Timur swore and turned back to the window. Gorya was the most easygoing, good-natured one of them. He laughed more readily and would often calm Timur or Fyodor when they were angry with each other. He was the peacemaker, when they were the ones ready to fight at the drop of a hat. Yet now, seeing his cousin’s stark, raw, emotion, he knew Gorya fought, every single day, the same demons he did.

“There is no end to this, is there?” he asked.

“I don’t know,” Gorya answered honestly. “Fyodor and Evangeline provided a small window of hope for me. I thought if he could find a woman who would take him as he was, then perhaps I could do so as well.”

“Evangeline.” Timur breathed her name with reverence. “I thought her the enemy, that she would get Fyodor killed.

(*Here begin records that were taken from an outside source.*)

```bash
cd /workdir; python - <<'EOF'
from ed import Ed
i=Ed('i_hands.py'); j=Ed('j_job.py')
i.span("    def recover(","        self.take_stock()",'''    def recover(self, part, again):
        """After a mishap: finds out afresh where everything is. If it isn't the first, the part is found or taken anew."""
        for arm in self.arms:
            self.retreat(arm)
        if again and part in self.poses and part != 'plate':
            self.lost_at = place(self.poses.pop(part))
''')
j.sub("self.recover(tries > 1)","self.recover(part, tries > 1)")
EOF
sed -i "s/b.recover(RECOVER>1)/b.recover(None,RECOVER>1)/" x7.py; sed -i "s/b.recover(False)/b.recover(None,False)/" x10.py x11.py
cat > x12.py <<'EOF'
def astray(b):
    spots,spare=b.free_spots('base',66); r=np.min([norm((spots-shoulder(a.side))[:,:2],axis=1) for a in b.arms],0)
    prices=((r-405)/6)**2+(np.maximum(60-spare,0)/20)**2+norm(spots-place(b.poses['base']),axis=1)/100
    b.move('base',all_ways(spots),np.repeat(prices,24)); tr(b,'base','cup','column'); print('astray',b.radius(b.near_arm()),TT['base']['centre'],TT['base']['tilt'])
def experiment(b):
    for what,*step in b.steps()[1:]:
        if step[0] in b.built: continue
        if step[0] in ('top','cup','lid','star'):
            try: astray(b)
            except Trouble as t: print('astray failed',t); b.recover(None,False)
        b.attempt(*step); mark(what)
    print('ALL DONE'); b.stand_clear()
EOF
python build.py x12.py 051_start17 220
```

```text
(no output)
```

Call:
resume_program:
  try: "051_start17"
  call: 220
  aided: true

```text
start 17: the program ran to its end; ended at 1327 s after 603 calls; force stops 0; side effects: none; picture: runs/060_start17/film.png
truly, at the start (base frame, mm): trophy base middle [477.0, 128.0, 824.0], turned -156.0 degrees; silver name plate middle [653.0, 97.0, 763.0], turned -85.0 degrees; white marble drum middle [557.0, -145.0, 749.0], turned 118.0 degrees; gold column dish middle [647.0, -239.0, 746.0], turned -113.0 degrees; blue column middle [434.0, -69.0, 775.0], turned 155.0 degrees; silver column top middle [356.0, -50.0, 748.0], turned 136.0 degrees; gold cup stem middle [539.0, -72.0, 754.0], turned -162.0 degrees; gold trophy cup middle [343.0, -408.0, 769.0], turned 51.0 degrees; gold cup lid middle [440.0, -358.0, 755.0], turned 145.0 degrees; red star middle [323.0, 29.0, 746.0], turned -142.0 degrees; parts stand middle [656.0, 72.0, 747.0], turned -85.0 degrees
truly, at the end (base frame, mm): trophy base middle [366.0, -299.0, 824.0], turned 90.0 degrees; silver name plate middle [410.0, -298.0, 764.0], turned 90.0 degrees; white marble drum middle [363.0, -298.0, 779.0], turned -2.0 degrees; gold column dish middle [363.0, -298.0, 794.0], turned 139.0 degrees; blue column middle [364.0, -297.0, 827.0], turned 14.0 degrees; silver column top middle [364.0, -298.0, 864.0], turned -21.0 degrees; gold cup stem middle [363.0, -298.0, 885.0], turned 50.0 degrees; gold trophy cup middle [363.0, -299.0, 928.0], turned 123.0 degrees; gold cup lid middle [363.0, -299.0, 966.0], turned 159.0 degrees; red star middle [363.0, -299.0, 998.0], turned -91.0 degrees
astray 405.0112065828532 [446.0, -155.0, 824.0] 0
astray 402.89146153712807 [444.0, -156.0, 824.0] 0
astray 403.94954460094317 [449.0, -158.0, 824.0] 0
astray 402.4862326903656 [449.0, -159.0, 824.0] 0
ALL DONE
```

Sometimes, because she lives her life so filled with joy and happiness, I think she still may get him killed. She refuses to see the ugliness in the world. She lived with her own set of demons as a child, and yet to see her now, you would never know anything ugly ever touched her.”

“I don’t like having only a couple of men watching her. And she insists they take breaks and go walk around outside. She’s a bossy little thing,” Gorya said.